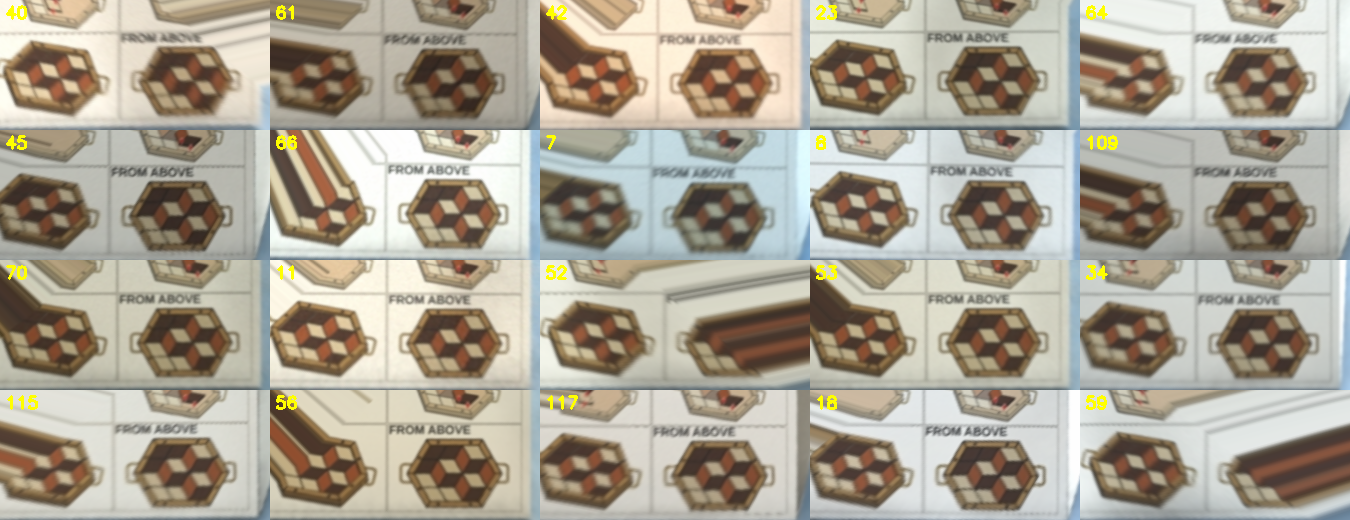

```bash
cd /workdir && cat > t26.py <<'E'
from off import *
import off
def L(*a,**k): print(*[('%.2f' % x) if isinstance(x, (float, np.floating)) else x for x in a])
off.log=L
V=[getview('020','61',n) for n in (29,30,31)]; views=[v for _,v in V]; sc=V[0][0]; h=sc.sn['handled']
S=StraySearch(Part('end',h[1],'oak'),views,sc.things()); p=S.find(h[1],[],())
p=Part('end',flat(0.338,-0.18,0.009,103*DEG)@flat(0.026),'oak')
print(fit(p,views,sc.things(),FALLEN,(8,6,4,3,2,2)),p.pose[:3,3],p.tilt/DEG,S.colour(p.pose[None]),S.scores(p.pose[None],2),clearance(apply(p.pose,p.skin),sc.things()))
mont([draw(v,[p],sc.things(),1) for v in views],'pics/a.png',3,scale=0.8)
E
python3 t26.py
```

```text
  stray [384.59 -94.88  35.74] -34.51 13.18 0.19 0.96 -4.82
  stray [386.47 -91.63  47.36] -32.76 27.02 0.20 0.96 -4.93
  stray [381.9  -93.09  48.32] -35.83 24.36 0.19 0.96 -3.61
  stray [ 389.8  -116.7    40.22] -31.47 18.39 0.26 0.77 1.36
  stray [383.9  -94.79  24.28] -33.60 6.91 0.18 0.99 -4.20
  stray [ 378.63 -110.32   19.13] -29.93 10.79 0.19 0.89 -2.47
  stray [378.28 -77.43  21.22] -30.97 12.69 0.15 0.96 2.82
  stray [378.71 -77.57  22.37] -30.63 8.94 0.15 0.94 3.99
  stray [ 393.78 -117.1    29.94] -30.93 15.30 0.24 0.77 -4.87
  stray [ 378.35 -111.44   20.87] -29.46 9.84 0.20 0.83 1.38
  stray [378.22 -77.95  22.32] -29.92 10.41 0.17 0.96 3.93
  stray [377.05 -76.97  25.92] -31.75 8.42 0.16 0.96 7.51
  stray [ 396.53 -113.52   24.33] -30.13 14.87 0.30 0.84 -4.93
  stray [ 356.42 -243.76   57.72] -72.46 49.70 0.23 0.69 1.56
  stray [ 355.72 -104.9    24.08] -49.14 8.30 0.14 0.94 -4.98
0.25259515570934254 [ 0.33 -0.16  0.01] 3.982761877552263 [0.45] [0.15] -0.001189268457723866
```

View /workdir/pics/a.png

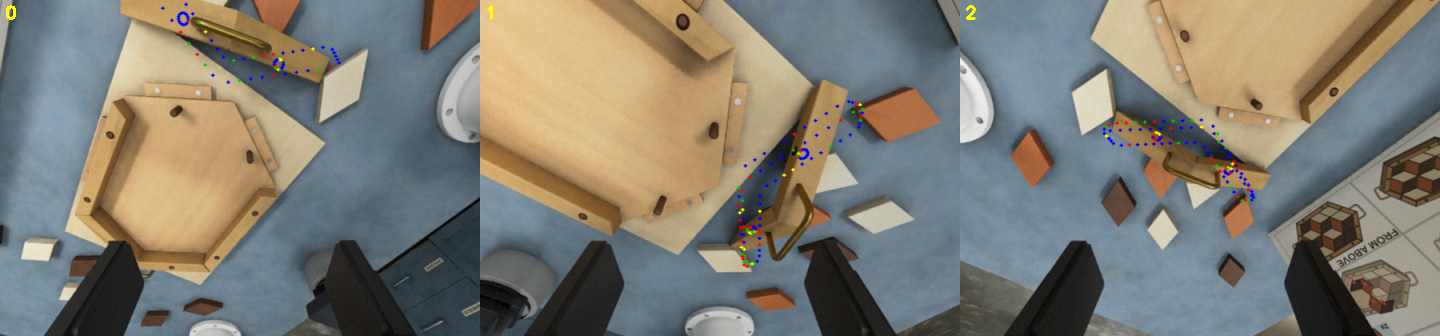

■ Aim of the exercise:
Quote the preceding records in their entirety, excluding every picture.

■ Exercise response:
```bash
cd /workdir && cat > t26.py <<'E'
from off import *
import off
def L(*a,**k): print(*[('%.2f' % x) if isinstance(x, (float, np.floating)) else x for x in a])
off.log=L
V=[getview('020','61',n) for n in (29,30,31)]; views=[v for _,v in V]; sc=V[0][0]; h=sc.sn['handled']
S=StraySearch(Part('end',h[1],'oak'),views,sc.things()); p=S.find(h[1],[],())
p=Part('end',flat(0.338,-0.18,0.009,103*DEG)@flat(0.026),'oak')
print(fit(p,views,sc.things(),FALLEN,(8,6,4,3,2,2)),p.pose[:3,3],p.tilt/DEG,S.colour(p.pose[None]),S.scores(p.pose[None],2),clearance(apply(p.pose,p.skin),sc.things()))
mont([draw(v,[p],sc.things(),1) for v in views],'pics/a.png',3,scale=0.8)
E
python3 t26.py
```

```text
  stray [384.59 -94.88  35.74] -34.51 13.18 0.19 0.96 -4.82
  stray [386.47 -91.63  47.36] -32.76 27.02 0.20 0.96 -4.93
  stray [381.9  -93.09  48.32] -35.83 24.36 0.19 0.96 -3.61
  stray [ 389.8  -116.7    40.22] -31.47 18.39 0.26 0.77 1.36
  stray [383.9  -94.79  24.28] -33.60 6.91 0.18 0.99 -4.20
  stray [ 378.63 -110.32   19.13] -29.93 10.79 0.19 0.89 -2.47
  stray [378.28 -77.43  21.22] -30.97 12.69 0.15 0.96 2.82
  stray [378.71 -77.57  22.37] -30.63 8.94 0.15 0.94 3.99
  stray [ 393.78 -117.1    29.94] -30.93 15.30 0.24 0.77 -4.87
  stray [ 378.35 -111.44   20.87] -29.46 9.84 0.20 0.83 1.38
  stray [378.22 -77.95  22.32] -29.92 10.41 0.17 0.96 3.93
  stray [377.05 -76.97  25.92] -31.75 8.42 0.16 0.96 7.51
  stray [ 396.53 -113.52   24.33] -30.13 14.87 0.30 0.84 -4.93
  stray [ 356.42 -243.76   57.72] -72.46 49.70 0.23 0.69 1.56
  stray [ 355.72 -104.9    24.08] -49.14 8.30 0.14 0.94 -4.98
0.25259515570934254 [ 0.33 -0.16  0.01] 3.982761877552263 [0.45] [0.15] -0.001189268457723866
```

View /workdir/pics/a.png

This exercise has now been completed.